The iPad killer. That’s what the industry called Motorola Xoom, Hewlett-Packard’s TouchPad, BlackBerry Playbook, Samsung Galaxy Tab and just about any other newly launched tablet that doesn’t bear the Apple logo. Now, they’re calling Amazon’s yet-to-be-released tablet exactly that, even before a single photograph is leaked.
Charles Arthur of Guardian says that Amazon is “the only company that people think could pose a serious threat to Apple in the tablet space.” Amazon is “a conduit to lots of content,” and on a tablet, content is king.
He also notes that it’s easier to buy content from Amazon than Google’s Android Market, which has no simple payment mechanism.
No wonder industry insiders are calling Amazon’s tablet the most viable competitor to the iPad (wait, didn’t everyone say the same thing about HP’s TouchPad?).
Sure, Amazon is not introducing its own operating system. But the Android running on its tablet is being tweaked so much, it’s beyond recognition. Instead of running Google’s stock Android apps, it comes loaded with Amazon-branded apps, including its own Amazon Appstore. And this is a key differentiator for the tablet — and one that could dramatically enhance its value.
Will Amazon’s Appstore Empower or Destroy the Android Ecosystem?
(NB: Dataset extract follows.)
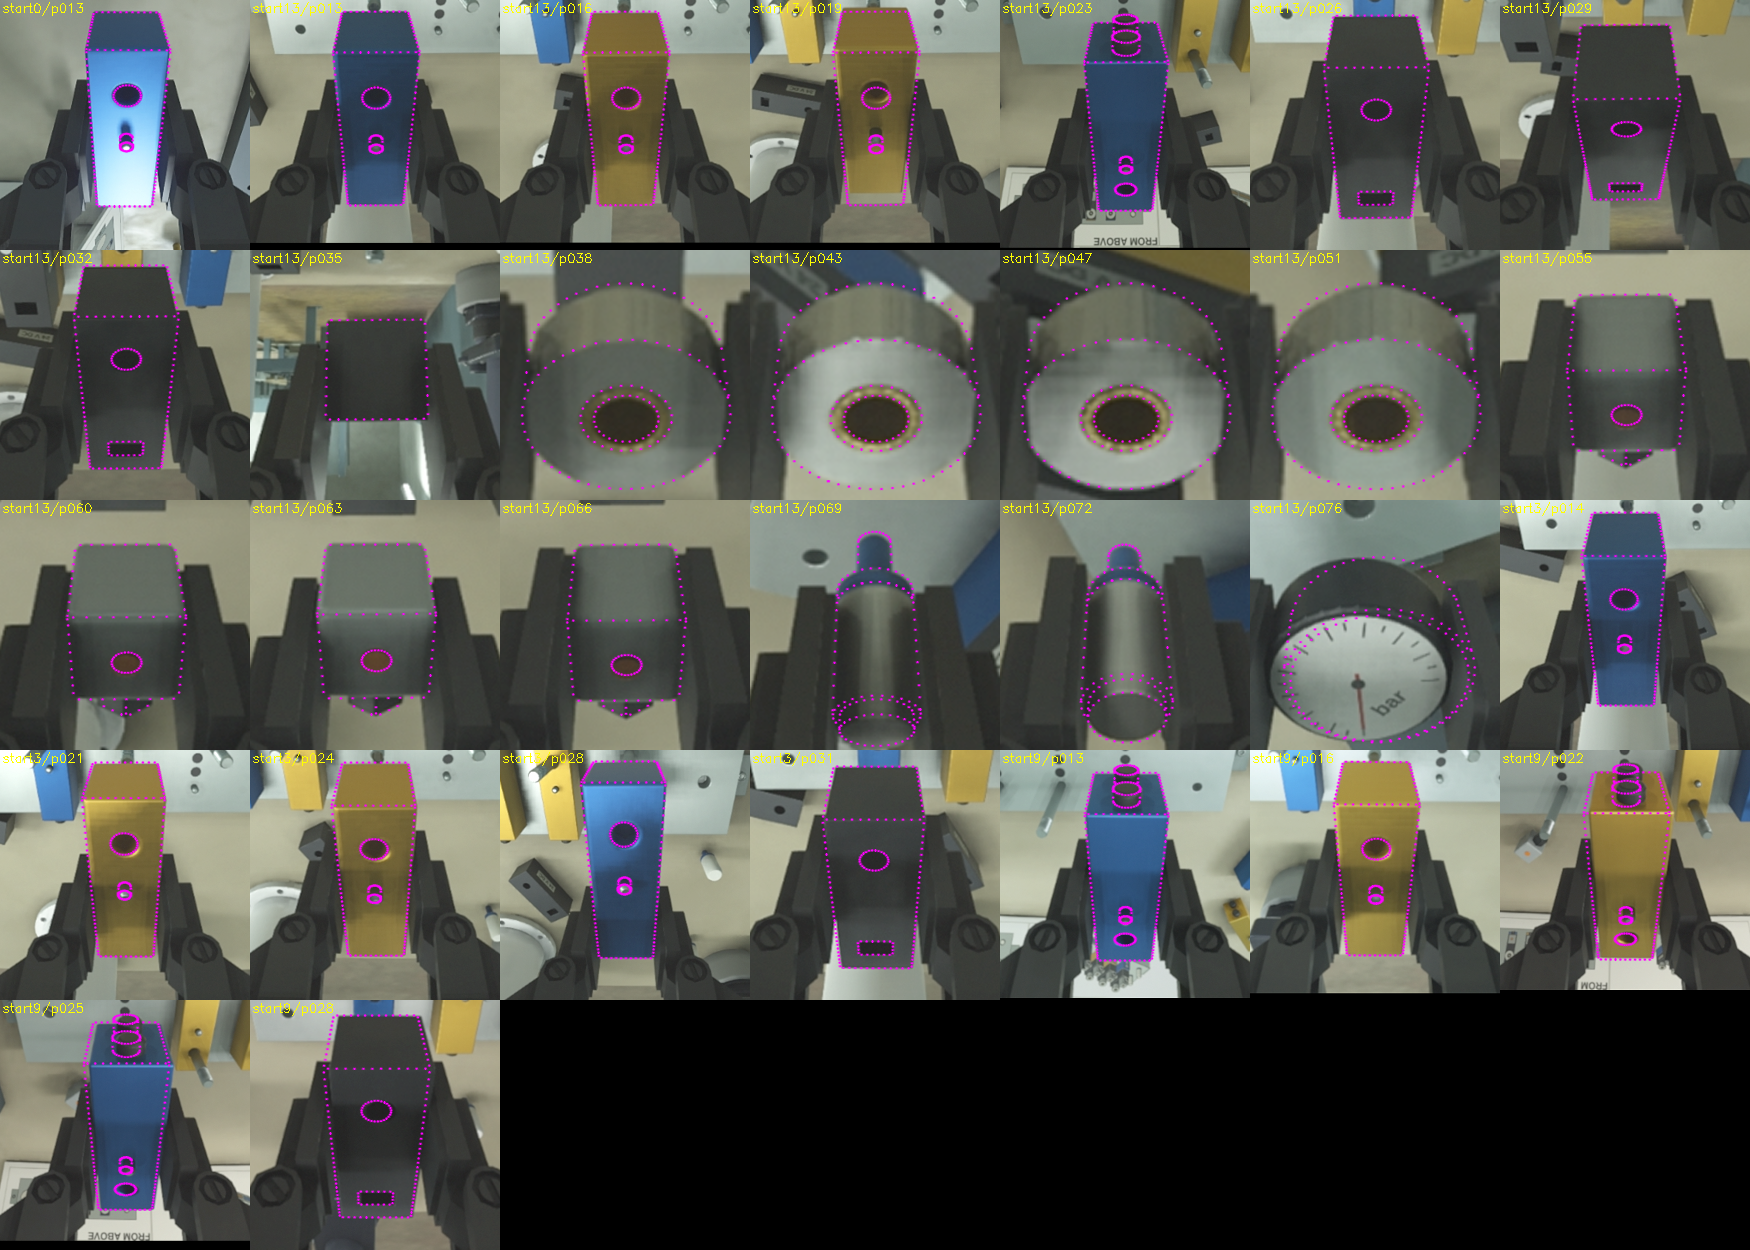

If the key to selling more apps is a simple and straightforward payment method, as suggested by Arthur, Amazon’s Appstore may be the incentive for developers to build higher-quality apps for Android. With better apps, especially tablets-optimized ones, Android will be in a much better position to compete with Apple.
The reverse is true if developers are releasing their apps exclusively on Amazon’s Appstore, for any reason. What does this mean to other Android tablet makers when they’ll not only have to compete with the iPad, but Amazon’s tablet, which has a more appealing store?
If that happens, they may have to consider pre-installing Amazon’s Appstore on their own tablets in order to bring the best experience to their users.
On the other hand, Google will be put in an awkward position with Amazon powering the de facto appstore on Android, and Motorola, which will mostly likely fit the standard Android on its future tablets, will be losing out.
Back to Reality
Does Amazon really have what it takes to shake up the Android ecosystem? As of now, no. Before even thinking of overtaking the market, let alone the iPad, it has to first clean up its act.
The least Amazon could do is prevent bad press like this. Also, stop annoying developers with lengthy review periods and give them more control over app prices and descriptions.